Serge was driving now, pushing the Cadillac across the causeway, accelerating as they rounded A1A by Port Canaveral. “Take the wheel.”
“Man, I’m way too fucked up to drive, especially from the passenger side.”
But Serge had already let go and was pointing the tracking device out the side of the car. Lenny began steering with his left hand.
The tracking signal grew stronger. Serge aimed it at each passing building. “…There’s the Durango steak house, formerly the Mousetrap. Legendary astronaut hangout. If those walls could talk…. And there’s the Econo Lodge, which used to be the Cape Colony Inn owned by the Mercury Seven. There’s still a little commemorative sign out back by the oriental restaurant….”

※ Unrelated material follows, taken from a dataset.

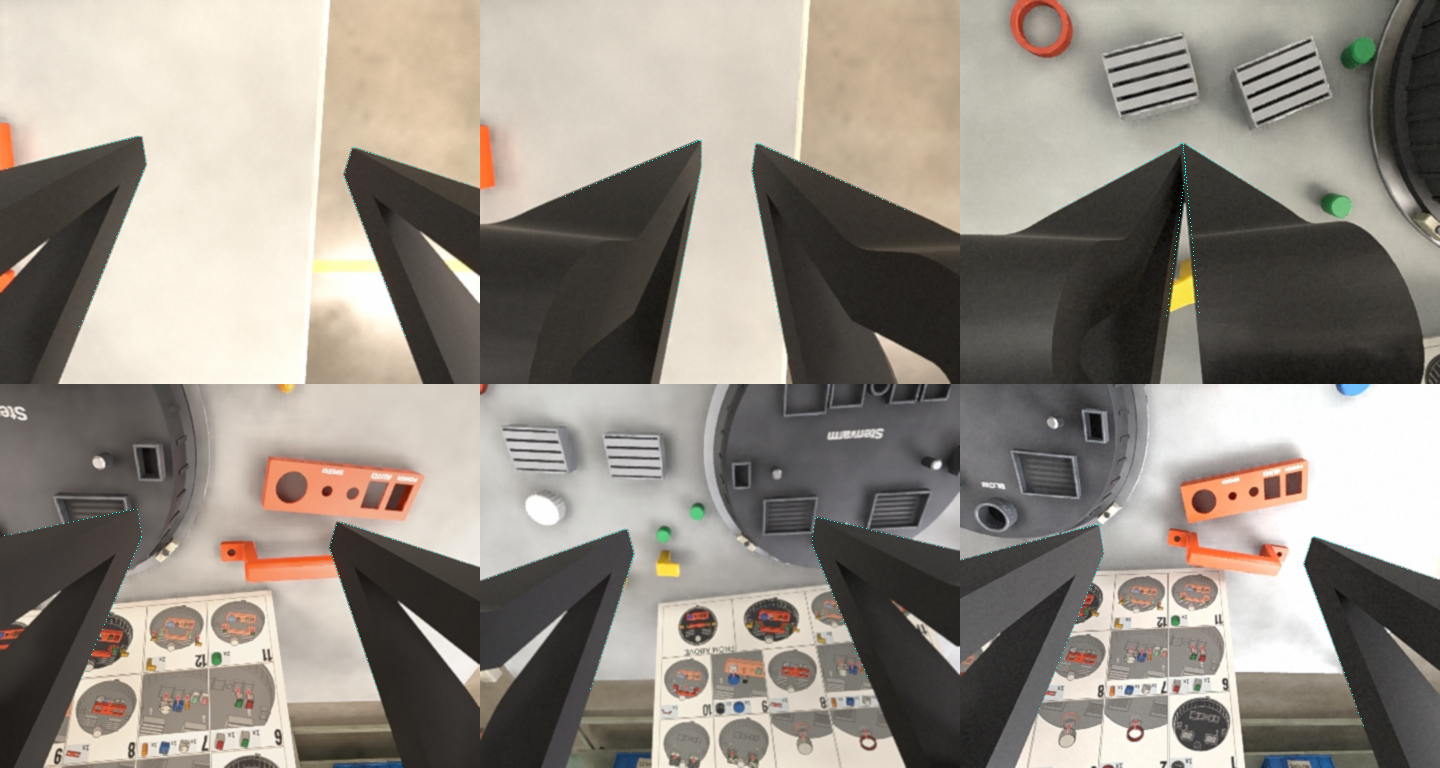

“Who’s your favorite astronaut?” asked Lenny.
“I’d have to give the edge to Frank Borman or John Young. What about you?”
“Major Healy.”
“Ah yes, the master thespian from I Dream of Jeannie, a very strange TV show,” said Serge. “The one that always made me wonder was The Flying Nun. Think about it. There was actually a prime-time show on a major network about a nun whose hat made her fly.”
“They did a lot of drugs back then,” said Lenny.
“That might explain the Sid and Marty Croft stuff, but this idea was brain-dead on arrival. I would have loved to have sat in on that pathetic pitch meeting. I mean, what the fuck were they rejecting? The wacky yet sexually frustrating escapades of the disembodied-head-in-a-jar sharing an apartment with three voluptuous flight attendants?”